Dia menilai, sebagian besar negara di kawasan Asia Timur dan Pasifik telah mengatasi kenaikan suku bunga dengan cukup baik karena sebagian besar utang mereka adalah domestik dan proporsi utang suku bunga variabel dalam kewajiban luar negeri mereka rendah.
Advertisement
China Dihantui Risiko Deflasi Dampak Kebijakan Ketat Covid-19
China menghadapi peningkatan risiko deflasi karena menyusutnya permintaan dampak krisis properti dan pembatasan Covid-19 yang berkepanjangan. Ancaman deflasi ini berkebalikan dengan beberapa negara maju yang justru menghadapi inflasi tinggi.

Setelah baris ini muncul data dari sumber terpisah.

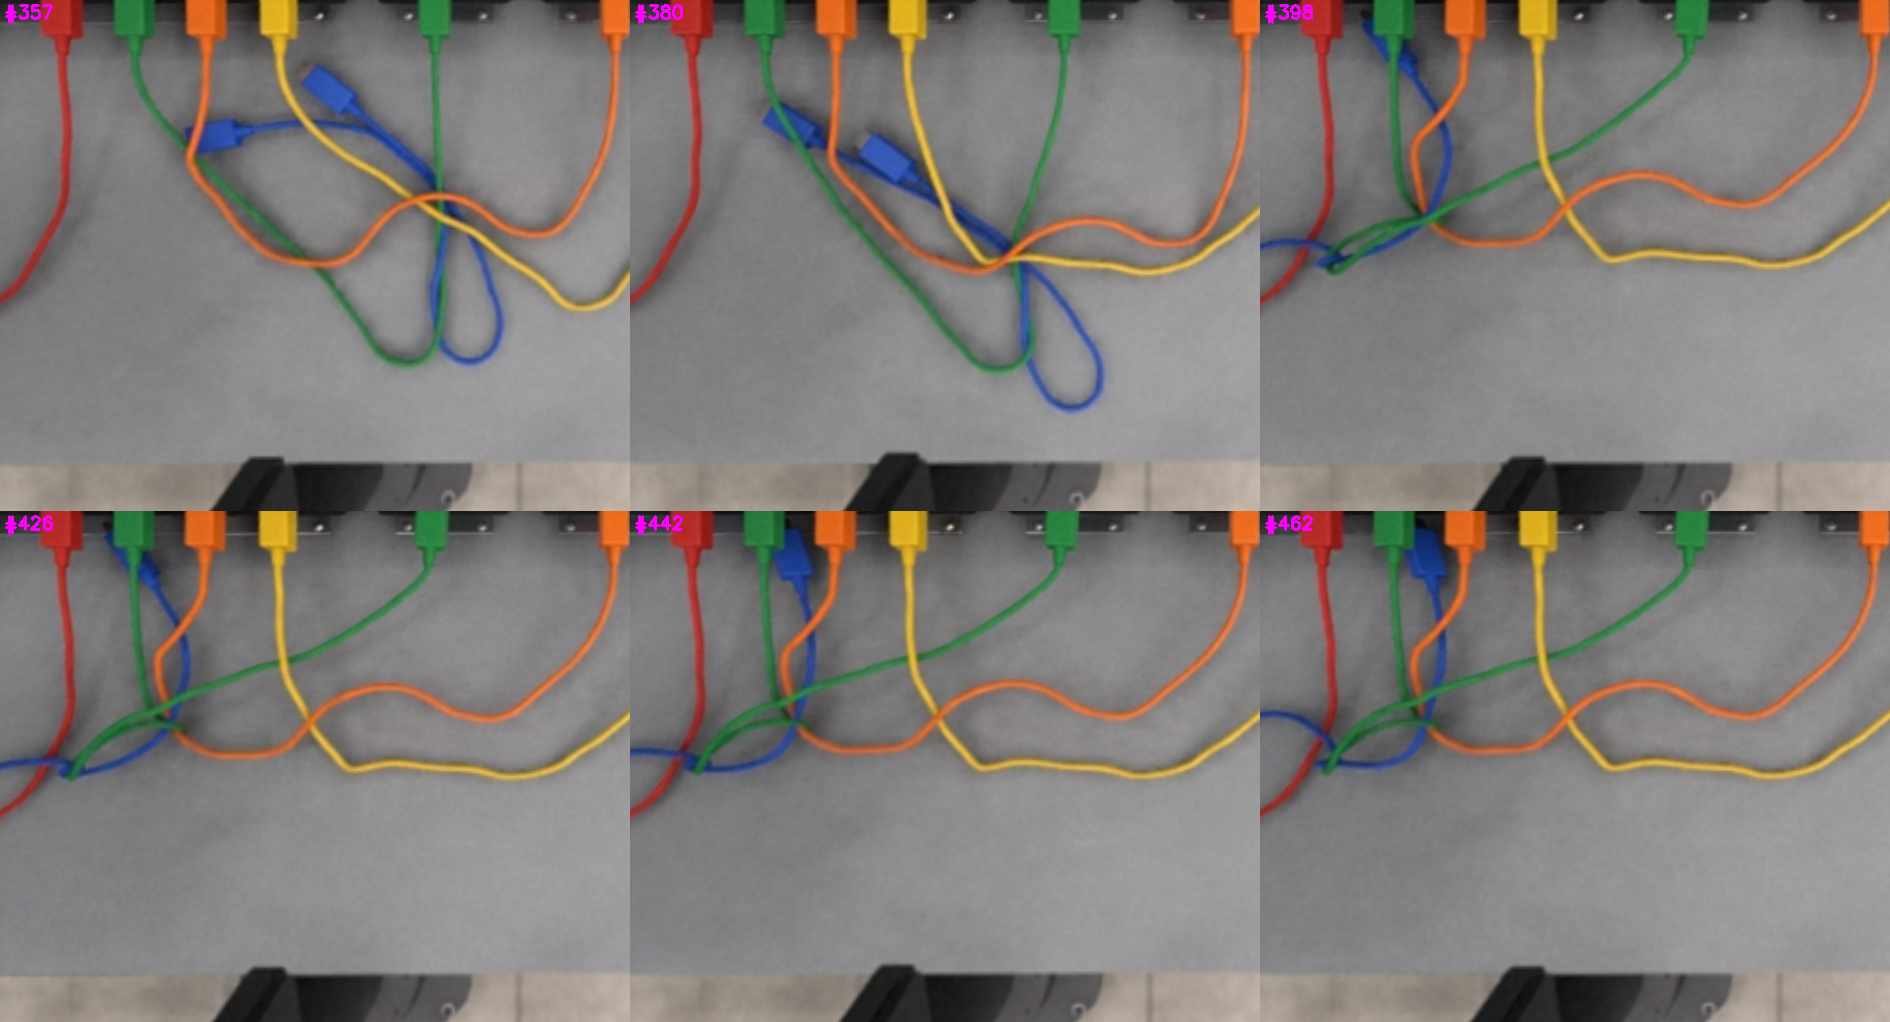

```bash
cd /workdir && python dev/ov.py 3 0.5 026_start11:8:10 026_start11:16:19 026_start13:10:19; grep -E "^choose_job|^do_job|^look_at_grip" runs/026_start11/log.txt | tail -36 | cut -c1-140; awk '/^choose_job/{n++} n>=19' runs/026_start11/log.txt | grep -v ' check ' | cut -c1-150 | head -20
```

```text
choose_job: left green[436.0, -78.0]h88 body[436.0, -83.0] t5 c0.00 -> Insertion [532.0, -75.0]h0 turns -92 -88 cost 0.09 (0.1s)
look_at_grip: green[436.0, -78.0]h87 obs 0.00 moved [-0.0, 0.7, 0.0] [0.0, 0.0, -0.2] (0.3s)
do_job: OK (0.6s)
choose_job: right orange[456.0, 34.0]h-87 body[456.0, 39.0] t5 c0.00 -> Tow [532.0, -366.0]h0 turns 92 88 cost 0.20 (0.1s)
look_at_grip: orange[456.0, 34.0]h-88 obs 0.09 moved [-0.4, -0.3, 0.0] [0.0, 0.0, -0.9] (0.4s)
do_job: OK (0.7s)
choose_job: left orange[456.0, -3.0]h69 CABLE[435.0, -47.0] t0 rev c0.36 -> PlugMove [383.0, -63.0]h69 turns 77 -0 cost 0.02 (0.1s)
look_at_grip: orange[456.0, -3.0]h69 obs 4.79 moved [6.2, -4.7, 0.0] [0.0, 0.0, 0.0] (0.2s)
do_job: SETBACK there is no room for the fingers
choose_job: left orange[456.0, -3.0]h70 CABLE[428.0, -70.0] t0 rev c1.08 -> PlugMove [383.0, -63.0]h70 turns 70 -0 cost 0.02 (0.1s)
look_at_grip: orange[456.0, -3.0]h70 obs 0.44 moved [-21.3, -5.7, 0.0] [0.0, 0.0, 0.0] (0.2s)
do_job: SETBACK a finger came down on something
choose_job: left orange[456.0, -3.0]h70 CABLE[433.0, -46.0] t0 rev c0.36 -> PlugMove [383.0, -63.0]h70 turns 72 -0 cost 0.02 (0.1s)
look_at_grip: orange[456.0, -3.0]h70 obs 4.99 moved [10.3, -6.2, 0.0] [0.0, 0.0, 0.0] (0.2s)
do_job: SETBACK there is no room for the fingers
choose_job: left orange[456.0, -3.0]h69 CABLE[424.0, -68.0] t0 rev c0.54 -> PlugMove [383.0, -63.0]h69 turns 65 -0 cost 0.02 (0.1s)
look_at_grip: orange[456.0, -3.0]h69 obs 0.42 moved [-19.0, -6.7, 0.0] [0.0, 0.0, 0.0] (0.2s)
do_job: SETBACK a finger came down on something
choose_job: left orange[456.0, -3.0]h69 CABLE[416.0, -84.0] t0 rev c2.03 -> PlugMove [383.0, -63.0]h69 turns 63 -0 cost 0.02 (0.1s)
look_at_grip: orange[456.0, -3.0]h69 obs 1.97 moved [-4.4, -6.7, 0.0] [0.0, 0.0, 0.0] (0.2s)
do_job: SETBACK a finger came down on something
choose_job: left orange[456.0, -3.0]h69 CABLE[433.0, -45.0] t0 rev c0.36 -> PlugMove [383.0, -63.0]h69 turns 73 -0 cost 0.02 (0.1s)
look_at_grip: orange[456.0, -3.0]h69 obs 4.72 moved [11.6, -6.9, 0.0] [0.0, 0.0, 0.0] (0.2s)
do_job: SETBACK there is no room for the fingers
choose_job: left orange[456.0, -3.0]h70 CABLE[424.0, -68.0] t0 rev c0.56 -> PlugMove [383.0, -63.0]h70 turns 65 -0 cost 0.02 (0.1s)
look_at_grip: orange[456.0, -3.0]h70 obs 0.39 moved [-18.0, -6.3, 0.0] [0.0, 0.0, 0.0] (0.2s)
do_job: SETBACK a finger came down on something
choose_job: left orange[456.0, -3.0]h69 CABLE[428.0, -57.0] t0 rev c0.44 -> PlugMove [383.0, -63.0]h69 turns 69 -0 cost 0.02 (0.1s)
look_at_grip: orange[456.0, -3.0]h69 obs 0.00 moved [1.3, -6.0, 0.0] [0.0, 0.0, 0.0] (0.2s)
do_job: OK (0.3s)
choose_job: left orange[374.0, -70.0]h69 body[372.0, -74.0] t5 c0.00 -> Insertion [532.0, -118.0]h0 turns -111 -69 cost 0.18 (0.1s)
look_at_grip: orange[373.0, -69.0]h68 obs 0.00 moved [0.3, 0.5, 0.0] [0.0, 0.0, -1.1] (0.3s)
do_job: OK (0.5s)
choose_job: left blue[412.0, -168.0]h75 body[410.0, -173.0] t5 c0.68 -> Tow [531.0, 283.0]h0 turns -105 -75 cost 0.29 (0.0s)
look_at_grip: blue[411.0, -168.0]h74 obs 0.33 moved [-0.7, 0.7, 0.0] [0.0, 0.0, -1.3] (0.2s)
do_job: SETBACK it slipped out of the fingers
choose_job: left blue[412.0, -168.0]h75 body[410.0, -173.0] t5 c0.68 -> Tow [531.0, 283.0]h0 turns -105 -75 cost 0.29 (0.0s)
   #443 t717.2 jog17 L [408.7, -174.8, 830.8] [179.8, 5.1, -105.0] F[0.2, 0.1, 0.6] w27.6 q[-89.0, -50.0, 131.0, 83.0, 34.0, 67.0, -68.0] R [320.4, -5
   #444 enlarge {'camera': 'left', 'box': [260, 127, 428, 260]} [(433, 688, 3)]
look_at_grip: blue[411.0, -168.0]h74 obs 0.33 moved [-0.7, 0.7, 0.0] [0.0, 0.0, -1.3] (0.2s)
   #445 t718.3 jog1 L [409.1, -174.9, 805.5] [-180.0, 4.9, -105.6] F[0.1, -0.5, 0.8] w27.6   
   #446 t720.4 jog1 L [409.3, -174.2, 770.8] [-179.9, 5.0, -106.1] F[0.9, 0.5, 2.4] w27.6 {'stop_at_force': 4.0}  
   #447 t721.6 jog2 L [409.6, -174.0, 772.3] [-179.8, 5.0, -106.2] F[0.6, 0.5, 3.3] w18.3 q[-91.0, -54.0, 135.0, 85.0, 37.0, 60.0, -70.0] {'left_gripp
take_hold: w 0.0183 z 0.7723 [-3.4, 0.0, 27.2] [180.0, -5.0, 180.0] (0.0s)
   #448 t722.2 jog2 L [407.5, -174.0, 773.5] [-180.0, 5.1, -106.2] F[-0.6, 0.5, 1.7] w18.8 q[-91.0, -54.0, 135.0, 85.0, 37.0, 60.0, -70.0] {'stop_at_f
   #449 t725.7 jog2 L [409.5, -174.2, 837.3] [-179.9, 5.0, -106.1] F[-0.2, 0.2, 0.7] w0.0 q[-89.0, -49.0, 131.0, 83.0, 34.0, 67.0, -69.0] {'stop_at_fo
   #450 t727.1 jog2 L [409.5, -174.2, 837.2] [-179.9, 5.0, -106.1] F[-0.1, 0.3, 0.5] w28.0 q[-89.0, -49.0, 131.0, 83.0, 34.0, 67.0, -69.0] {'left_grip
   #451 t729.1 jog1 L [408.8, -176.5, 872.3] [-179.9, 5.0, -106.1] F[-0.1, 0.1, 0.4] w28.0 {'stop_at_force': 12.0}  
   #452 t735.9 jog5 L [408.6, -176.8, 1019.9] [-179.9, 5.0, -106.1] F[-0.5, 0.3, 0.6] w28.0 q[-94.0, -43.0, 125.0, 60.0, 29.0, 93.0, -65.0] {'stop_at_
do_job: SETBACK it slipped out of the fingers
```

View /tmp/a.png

Indeks yang disusun oleh China Beige Book International (CBBI) mengungkapkan bahwa sejumlah perusahaan di China melaporkan pertumbuhan harga jual terlemah sejak kuartal terakhir 2020 dalam tiga bulan hingga September.
Penurunan itu terjadi meski upah dan biaya input sedikit meningkat dari kuartal sebelumnya.
CBBI mensurvei 4.354 perusahaan selama periode tersebut.
"Sementara hampir seluruh dunia panik atas lonjakan inflasi, risiko deflasi membayangi China, berkat dampak loyonya permintaan karena kebijakan nol-Covid-19," kata kepala eksekutif CBBI Leland Miller, dikutip dari The Straits Times, Kamis (29/9/2022).
Sebagian besar tekanan deflasi sejauh ini berasal dari industri properti, menurut laporan CBBI, yang mencatat bahwa industri ritel dan jasa masing-masing mengalami percepatan harga pada kuartal ketiga.
Selain industri properti, tekanan deflasi diperparah dengan lockdown di daerah-daerah seperti Shanghai dan provinsi Jilin, yang membatasi aktivitas awal tahun, dan kota-kota lain salah satunya Chengdu yang baru-baru ini memberlakukan lockdown.
Indeks harga konsumen utama China naik 2,5 persen pada Agustus 2022 karena harga daging babi terus naik dan harga BBM yang masih tinggi.
Namun laju kenaikan melambat dari bulan sebelumnya, dan inflasi inti, yang tidak termasuk harga pangan dan energi, tidak berubah dari angka 0,8 persen bulan lalu.